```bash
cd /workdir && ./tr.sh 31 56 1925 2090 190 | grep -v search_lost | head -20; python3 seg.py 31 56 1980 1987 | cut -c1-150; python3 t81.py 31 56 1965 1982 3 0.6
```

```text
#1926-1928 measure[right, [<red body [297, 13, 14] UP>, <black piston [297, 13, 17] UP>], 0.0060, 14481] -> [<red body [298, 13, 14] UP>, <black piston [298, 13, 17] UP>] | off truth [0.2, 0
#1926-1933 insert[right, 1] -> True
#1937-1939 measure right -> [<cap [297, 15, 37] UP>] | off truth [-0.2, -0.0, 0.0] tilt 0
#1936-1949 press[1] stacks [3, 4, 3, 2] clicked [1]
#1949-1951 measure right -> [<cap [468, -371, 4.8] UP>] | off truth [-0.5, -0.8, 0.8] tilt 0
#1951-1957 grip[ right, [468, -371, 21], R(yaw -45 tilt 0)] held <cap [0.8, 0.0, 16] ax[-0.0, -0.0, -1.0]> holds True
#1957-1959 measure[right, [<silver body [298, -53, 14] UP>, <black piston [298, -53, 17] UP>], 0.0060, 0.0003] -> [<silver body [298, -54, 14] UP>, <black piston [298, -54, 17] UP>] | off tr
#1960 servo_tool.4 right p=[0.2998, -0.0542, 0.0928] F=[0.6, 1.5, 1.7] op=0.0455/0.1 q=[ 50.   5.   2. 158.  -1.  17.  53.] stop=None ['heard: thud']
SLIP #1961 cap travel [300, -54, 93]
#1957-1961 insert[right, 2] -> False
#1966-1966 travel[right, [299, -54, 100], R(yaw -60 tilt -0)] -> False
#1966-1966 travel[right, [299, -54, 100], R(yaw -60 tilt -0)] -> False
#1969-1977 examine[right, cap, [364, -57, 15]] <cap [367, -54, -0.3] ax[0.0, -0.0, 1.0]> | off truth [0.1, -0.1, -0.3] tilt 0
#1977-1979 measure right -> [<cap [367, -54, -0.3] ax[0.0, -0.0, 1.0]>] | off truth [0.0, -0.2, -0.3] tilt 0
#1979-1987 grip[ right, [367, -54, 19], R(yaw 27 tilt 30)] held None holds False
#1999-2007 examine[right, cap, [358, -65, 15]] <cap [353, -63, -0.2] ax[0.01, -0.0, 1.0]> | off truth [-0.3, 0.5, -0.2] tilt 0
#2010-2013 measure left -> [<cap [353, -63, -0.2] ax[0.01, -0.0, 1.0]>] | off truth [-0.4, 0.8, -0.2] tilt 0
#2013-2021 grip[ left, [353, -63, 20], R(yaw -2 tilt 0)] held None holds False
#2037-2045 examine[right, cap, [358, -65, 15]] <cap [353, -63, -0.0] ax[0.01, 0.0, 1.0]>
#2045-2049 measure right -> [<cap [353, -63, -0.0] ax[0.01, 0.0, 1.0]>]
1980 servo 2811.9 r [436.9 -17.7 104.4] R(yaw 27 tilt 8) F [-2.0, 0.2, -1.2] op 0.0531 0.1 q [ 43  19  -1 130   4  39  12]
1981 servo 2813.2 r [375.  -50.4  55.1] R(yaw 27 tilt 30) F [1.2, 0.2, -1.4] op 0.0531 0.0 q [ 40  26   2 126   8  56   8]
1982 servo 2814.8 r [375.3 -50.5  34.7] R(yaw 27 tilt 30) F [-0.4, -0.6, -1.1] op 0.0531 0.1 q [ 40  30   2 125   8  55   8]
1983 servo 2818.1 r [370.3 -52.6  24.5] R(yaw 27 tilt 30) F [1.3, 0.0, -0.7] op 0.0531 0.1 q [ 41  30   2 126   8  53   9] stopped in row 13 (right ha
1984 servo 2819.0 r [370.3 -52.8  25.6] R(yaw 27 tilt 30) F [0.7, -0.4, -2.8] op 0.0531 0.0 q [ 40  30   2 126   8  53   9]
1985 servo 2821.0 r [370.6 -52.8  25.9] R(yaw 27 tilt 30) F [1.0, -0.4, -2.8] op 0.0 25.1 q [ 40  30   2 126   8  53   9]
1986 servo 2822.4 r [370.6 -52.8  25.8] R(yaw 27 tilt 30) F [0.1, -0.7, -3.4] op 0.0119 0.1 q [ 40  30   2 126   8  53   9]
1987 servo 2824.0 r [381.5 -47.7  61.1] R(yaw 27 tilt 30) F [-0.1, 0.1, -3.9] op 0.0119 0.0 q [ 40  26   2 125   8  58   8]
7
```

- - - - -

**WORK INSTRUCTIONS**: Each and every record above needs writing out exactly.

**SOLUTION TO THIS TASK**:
```bash
cd /workdir && ./tr.sh 31 56 1925 2090 190 | grep -v search_lost | head -20; python3 seg.py 31 56 1980 1987 | cut -c1-150; python3 t81.py 31 56 1965 1982 3 0.6
```

```text
#1926-1928 measure[right, [<red body [297, 13, 14] UP>, <black piston [297, 13, 17] UP>], 0.0060, 14481] -> [<red body [298, 13, 14] UP>, <black piston [298, 13, 17] UP>] | off truth [0.2, 0
#1926-1933 insert[right, 1] -> True
#1937-1939 measure right -> [<cap [297, 15, 37] UP>] | off truth [-0.2, -0.0, 0.0] tilt 0
#1936-1949 press[1] stacks [3, 4, 3, 2] clicked [1]
#1949-1951 measure right -> [<cap [468, -371, 4.8] UP>] | off truth [-0.5, -0.8, 0.8] tilt 0
#1951-1957 grip[ right, [468, -371, 21], R(yaw -45 tilt 0)] held <cap [0.8, 0.0, 16] ax[-0.0, -0.0, -1.0]> holds True
#1957-1959 measure[right, [<silver body [298, -53, 14] UP>, <black piston [298, -53, 17] UP>], 0.0060, 0.0003] -> [<silver body [298, -54, 14] UP>, <black piston [298, -54, 17] UP>] | off tr
#1960 servo_tool.4 right p=[0.2998, -0.0542, 0.0928] F=[0.6, 1.5, 1.7] op=0.0455/0.1 q=[ 50.   5.   2. 158.  -1.  17.  53.] stop=None ['heard: thud']
SLIP #1961 cap travel [300, -54, 93]
#1957-1961 insert[right, 2] -> False
#1966-1966 travel[right, [299, -54, 100], R(yaw -60 tilt -0)] -> False
#1966-1966 travel[right, [299, -54, 100], R(yaw -60 tilt -0)] -> False
#1969-1977 examine[right, cap, [364, -57, 15]] <cap [367, -54, -0.3] ax[0.0, -0.0, 1.0]> | off truth [0.1, -0.1, -0.3] tilt 0
#1977-1979 measure right -> [<cap [367, -54, -0.3] ax[0.0, -0.0, 1.0]>] | off truth [0.0, -0.2, -0.3] tilt 0
#1979-1987 grip[ right, [367, -54, 19], R(yaw 27 tilt 30)] held None holds False
#1999-2007 examine[right, cap, [358, -65, 15]] <cap [353, -63, -0.2] ax[0.01, -0.0, 1.0]> | off truth [-0.3, 0.5, -0.2] tilt 0
#2010-2013 measure left -> [<cap [353, -63, -0.2] ax[0.01, -0.0, 1.0]>] | off truth [-0.4, 0.8, -0.2] tilt 0
#2013-2021 grip[ left, [353, -63, 20], R(yaw -2 tilt 0)] held None holds False
#2037-2045 examine[right, cap, [358, -65, 15]] <cap [353, -63, -0.0] ax[0.01, 0.0, 1.0]>
#2045-2049 measure right -> [<cap [353, -63, -0.0] ax[0.01, 0.0, 1.0]>]
1980 servo 2811.9 r [436.9 -17.7 104.4] R(yaw 27 tilt 8) F [-2.0, 0.2, -1.2] op 0.0531 0.1 q [ 43  19  -1 130   4  39  12]
1981 servo 2813.2 r [375.  -50.4  55.1] R(yaw 27 tilt 30) F [1.2, 0.2, -1.4] op 0.0531 0.0 q [ 40  26   2 126   8  56   8]
1982 servo 2814.8 r [375.3 -50.5  34.7] R(yaw 27 tilt 30) F [-0.4, -0.6, -1.1] op 0.0531 0.1 q [ 40  30   2 125   8  55   8]
1983 servo 2818.1 r [370.3 -52.6  24.5] R(yaw 27 tilt 30) F [1.3, 0.0, -0.7] op 0.0531 0.1 q [ 41  30   2 126   8  53   9] stopped in row 13 (right ha
1984 servo 2819.0 r [370.3 -52.8  25.6] R(yaw 27 tilt 30) F [0.7, -0.4, -2.8] op 0.0531 0.0 q [ 40  30   2 126   8  53   9]
1985 servo 2821.0 r [370.6 -52.8  25.9] R(yaw 27 tilt 30) F [1.0, -0.4, -2.8] op 0.0 25.1 q [ 40  30   2 126   8  53   9]
1986 servo 2822.4 r [370.6 -52.8  25.8] R(yaw 27 tilt 30) F [0.1, -0.7, -3.4] op 0.0119 0.1 q [ 40  30   2 126   8  53   9]
1987 servo 2824.0 r [381.5 -47.7  61.1] R(yaw 27 tilt 30) F [-0.1, 0.1, -3.9] op 0.0119 0.0 q [ 40  26   2 125   8  58   8]
7
```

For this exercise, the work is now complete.